BAHIA
Justiça obriga hospital a restabelecer atendimento

Por Priscila Machado

A Justiça determinou o restabelecimento imediato de atendimentos de urgência e internação de gestantes no Hospital Gonçalves Martins (HGM), localizado no município de Nazaré (a 216 km de Salvador).
A determinação é fruto de um pedido liminar apresentado pelo Ministério Público da Bahia (MP-BA), em ação civil pública ajuizada pela 2ª Promotoria de Justiça de Nazaré, no dia 10 de abril. A solicitação foi acatada pela juíza Geórgia Quadros Alves do Couto, no último dia 16.
Os réus - estado da Bahia e a Real Sociedade Espanhola de Beneficência, gestora do Hospital Espanhol e do Gonçalves Martins - estão sujeitos a pagar multa diária de R$ 20 mil e podem ser responsabilizados por improbidade administrativa, caso a sentença seja descumprida.
Por meio de um acordo firmado com a Secretaria do Estado da Bahia (Sesab), a Real Sociedade Espanhola de Beneficência se compromete a fornecer atendimentos clínicos, obstétricos, cirúrgicos e pediátricos.
A entidade, entretanto descumpriu o acordo. Conforme apuração do MP-BA, de janeiro a junho de 2013, R$ 242.818,84 foram repassados à entidade gestora, destinados exclusivamente à execução de todos os serviços pactuados pelo contrato.
Mesmo com o recurso, o Gonçalves Martins não realizou nenhum procedimento cirúrgico ou pediátrico e apenas registrou, de janeiro a maio de 2013, um parto normal e dois cesarianos.

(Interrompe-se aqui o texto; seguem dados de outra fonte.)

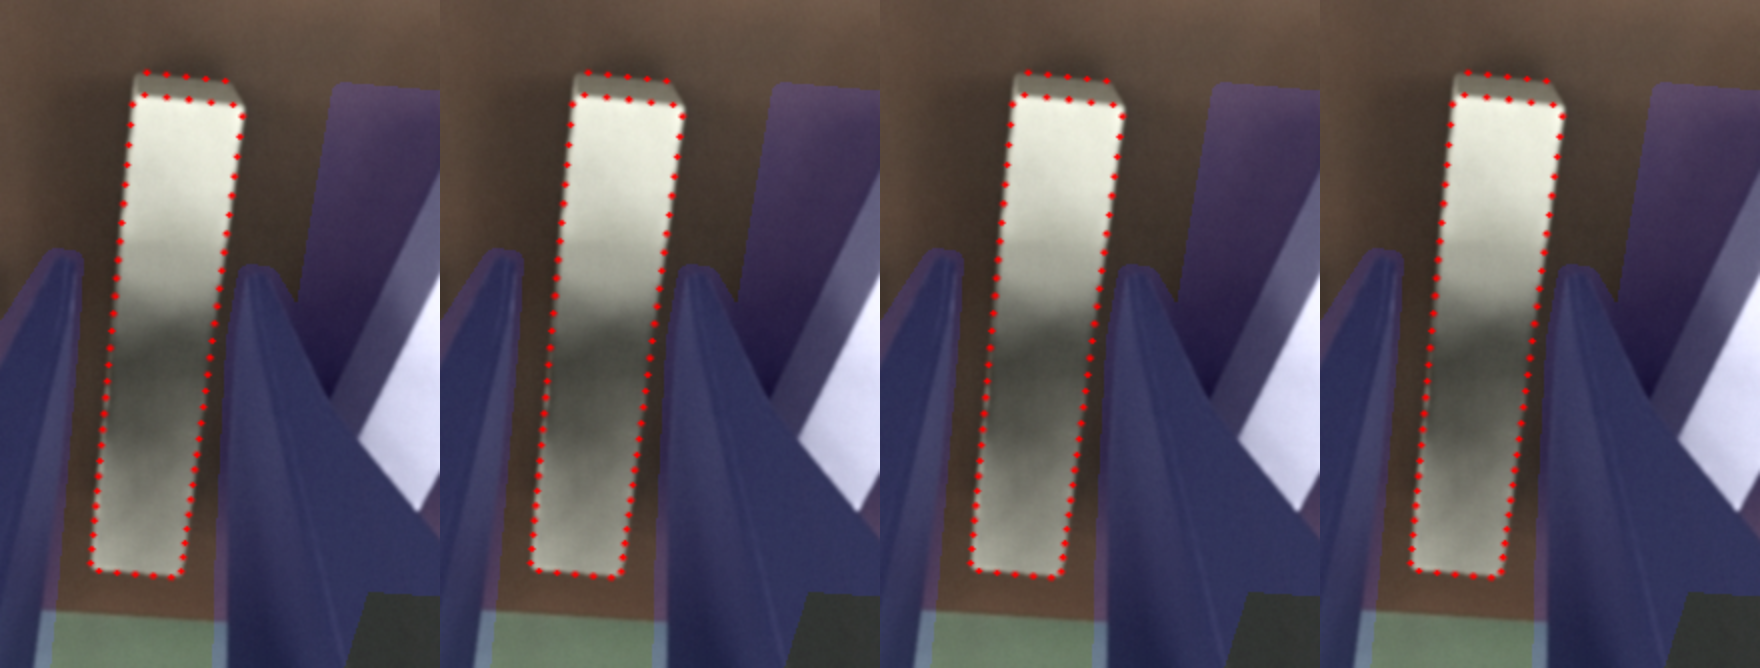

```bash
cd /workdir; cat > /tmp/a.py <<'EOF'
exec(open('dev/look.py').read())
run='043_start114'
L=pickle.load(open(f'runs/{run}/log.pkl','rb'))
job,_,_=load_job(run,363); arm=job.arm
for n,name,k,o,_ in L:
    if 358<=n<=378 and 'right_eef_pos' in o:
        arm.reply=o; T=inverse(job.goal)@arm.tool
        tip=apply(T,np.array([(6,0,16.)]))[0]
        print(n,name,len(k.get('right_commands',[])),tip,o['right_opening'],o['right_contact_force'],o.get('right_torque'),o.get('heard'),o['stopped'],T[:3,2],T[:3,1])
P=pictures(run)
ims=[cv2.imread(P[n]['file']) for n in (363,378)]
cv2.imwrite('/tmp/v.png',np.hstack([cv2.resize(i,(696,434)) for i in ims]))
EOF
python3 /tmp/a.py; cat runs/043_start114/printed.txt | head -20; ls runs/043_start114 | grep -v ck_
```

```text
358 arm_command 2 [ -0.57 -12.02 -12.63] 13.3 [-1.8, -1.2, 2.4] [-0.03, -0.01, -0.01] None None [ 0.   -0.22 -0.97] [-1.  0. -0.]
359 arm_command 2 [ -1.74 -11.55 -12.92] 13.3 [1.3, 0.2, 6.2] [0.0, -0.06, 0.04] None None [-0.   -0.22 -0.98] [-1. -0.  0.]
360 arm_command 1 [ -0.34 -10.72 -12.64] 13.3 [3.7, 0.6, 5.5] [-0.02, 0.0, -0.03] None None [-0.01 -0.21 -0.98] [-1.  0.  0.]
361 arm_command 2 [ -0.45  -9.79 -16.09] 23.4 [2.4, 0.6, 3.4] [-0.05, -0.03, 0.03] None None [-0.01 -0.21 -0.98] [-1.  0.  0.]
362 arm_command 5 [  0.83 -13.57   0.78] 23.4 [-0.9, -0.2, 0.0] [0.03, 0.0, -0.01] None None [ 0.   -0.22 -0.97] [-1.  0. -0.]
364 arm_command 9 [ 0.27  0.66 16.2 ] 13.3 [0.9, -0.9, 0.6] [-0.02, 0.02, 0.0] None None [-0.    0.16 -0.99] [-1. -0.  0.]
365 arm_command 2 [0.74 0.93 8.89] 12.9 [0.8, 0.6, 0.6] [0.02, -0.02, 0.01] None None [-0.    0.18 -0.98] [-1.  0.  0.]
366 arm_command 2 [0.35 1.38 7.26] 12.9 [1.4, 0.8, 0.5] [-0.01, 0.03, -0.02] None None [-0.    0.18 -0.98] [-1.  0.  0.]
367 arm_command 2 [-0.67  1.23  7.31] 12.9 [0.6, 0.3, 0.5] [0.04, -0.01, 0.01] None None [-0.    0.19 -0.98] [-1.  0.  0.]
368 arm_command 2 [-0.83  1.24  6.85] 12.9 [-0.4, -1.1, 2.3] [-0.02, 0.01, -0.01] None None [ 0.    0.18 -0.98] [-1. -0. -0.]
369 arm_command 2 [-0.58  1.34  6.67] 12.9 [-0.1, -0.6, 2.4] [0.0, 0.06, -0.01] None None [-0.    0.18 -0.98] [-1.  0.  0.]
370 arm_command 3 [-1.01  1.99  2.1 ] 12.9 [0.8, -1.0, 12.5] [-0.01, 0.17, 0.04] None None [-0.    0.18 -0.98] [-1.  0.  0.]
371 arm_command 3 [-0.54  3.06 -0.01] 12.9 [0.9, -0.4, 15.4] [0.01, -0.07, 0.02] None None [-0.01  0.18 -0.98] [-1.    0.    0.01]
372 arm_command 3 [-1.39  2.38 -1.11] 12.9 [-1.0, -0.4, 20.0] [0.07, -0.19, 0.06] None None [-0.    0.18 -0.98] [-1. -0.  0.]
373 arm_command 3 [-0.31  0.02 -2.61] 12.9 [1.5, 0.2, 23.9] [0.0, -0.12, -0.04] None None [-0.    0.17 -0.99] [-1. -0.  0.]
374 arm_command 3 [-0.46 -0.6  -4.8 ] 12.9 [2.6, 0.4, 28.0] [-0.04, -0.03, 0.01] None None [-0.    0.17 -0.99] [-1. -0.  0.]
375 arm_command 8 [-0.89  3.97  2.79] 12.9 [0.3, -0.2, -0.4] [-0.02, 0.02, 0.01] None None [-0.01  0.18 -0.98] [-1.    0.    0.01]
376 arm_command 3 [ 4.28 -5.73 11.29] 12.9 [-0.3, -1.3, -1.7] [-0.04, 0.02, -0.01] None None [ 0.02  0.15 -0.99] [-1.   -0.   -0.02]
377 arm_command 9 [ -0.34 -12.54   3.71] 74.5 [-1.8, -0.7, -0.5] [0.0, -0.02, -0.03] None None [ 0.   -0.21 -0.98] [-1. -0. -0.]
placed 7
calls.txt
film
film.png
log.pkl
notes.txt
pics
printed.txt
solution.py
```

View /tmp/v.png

"Não se pode permitir esse tratamento à população carente. As gestantes de Nazaré e de regiões vizinhas são obrigadas a peregrinar a municípios mais distantes, em busca de médicos, mesmo sentindo as dores do parto", lamenta Janina Schuenck, promotora do caso.
Sem vínculo
A Sesab alegou não ter recebido documento judicial em relação ao Gonçalves Martins e informou que a prefeitura é a responsável por administrar a unidade.
O prefeito Nilton Rabelo, por sua vez, informou que o município não tem nenhum vínculo com o hospital, apenas é responsável pela atenção básica de saúde.
"Aguardamos, inclusive, por uma solução, pois a saúde não pode ficar prejudicada como está", diz Rabelo.
O prefeito revela que busca entidade para gerir o hospital e arcar com as responsabilidades de fornecer atendimento à população. "Avalio até a possibilidade de intervir com a formação de um consórcio", conta.
Ainda conforme o prefeito, não há sinais de que o atendimento tenha melhorado no hospital depois da decisão judicial.
Além de atendimento de urgência e obstétrico, o HGM deve em 10 dias úteis restabelecer mensalmente, no mínimo, 194 internações clínicas, 52 internações cirúrgicas e 83 internações pediátricas.